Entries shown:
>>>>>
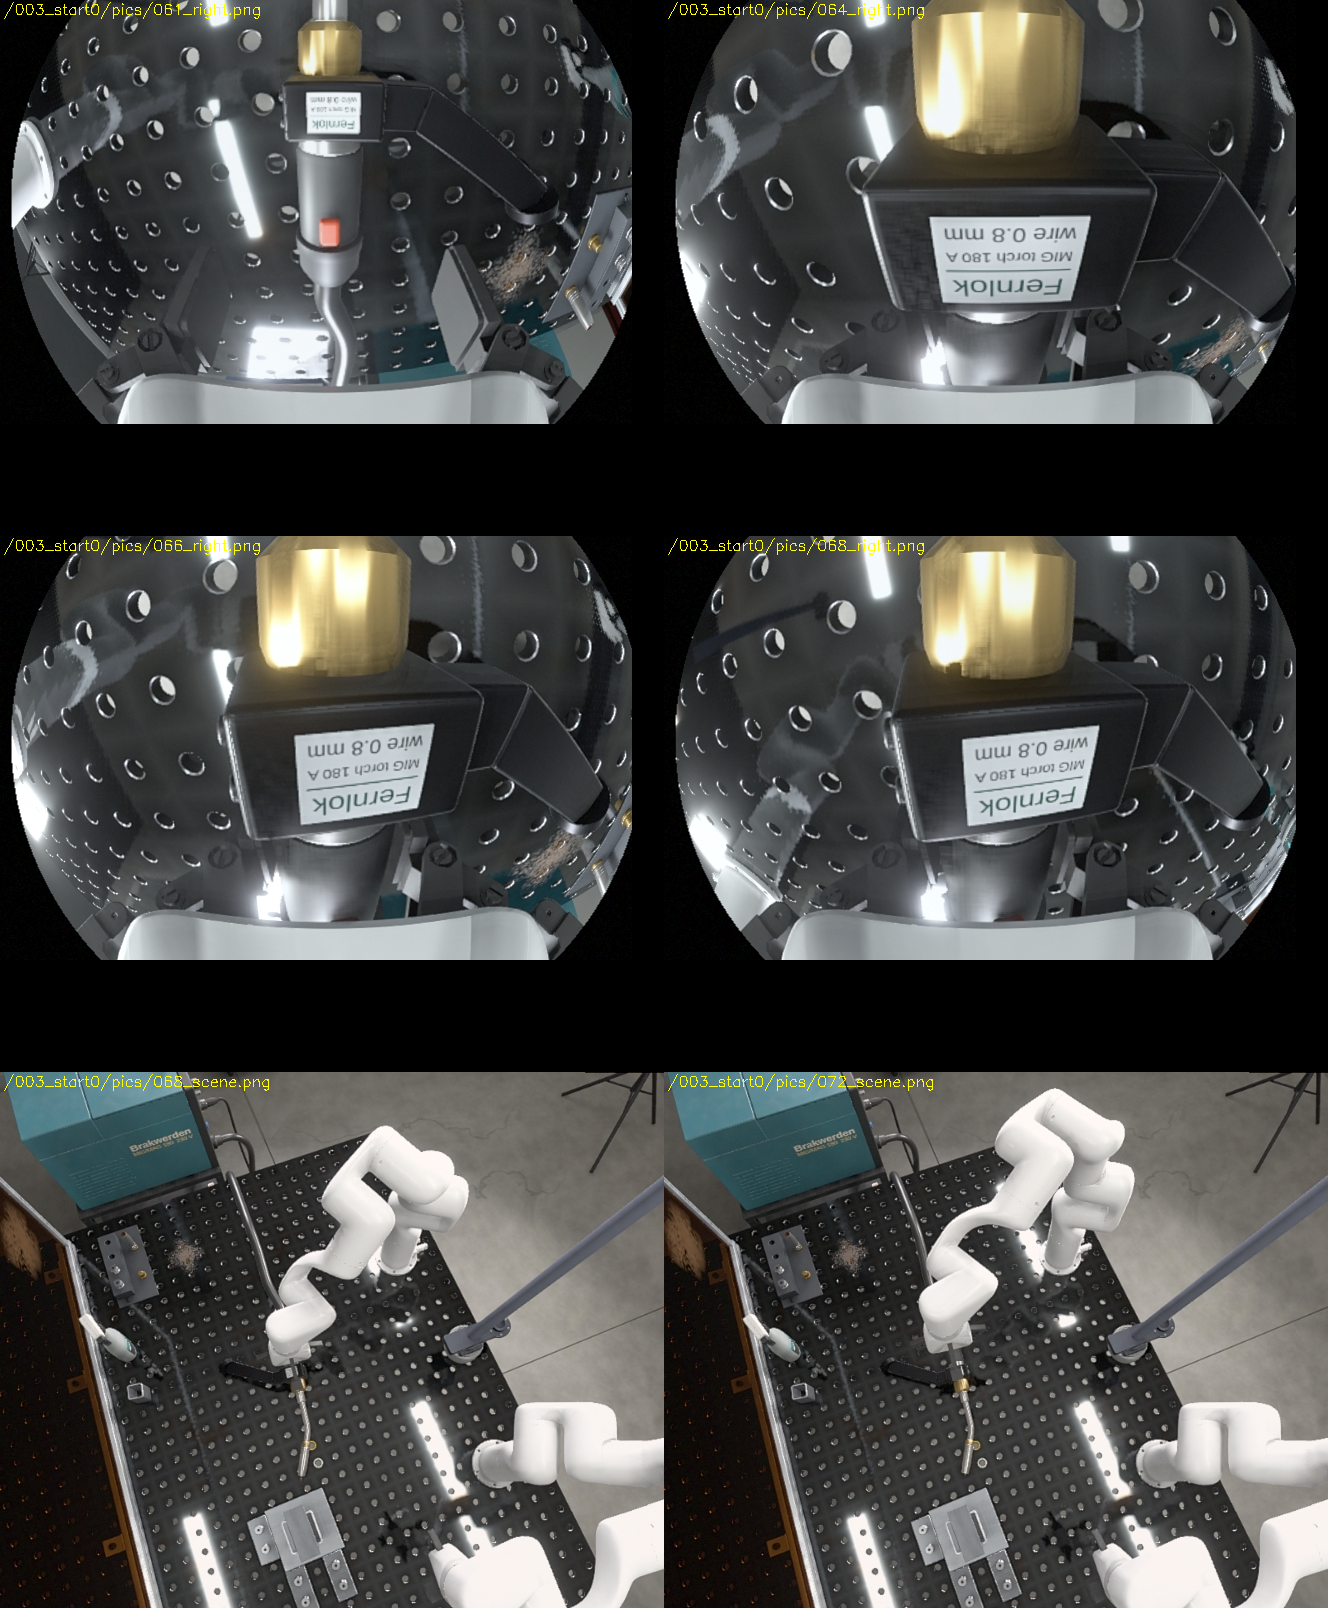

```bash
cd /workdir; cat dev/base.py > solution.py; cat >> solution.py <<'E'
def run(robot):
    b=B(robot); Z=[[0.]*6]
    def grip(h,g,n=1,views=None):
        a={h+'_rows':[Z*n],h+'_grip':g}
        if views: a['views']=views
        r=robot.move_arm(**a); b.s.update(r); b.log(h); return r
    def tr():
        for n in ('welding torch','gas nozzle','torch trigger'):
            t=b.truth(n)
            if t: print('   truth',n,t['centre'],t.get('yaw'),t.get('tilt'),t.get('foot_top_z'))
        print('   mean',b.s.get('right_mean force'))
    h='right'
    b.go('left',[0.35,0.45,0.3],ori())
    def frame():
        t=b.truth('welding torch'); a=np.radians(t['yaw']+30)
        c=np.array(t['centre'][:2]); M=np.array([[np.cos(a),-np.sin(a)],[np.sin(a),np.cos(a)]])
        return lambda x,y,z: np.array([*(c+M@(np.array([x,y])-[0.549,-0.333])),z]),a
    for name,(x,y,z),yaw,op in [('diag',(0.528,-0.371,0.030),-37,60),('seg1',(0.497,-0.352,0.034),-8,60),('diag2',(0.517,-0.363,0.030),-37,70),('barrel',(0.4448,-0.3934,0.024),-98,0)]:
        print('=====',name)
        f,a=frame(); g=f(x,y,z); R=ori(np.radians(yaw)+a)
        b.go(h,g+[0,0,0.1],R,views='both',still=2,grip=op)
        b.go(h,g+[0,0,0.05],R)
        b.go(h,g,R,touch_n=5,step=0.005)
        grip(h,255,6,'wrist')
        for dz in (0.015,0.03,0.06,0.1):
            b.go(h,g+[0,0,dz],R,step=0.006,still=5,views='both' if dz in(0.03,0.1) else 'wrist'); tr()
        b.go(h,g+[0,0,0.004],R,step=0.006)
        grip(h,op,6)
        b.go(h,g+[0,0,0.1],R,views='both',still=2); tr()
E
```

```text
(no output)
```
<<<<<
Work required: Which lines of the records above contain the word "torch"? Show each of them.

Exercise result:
        for n in ('welding torch','gas nozzle','torch trigger'):
        t=b.truth('welding torch'); a=np.radians(t['yaw']+30)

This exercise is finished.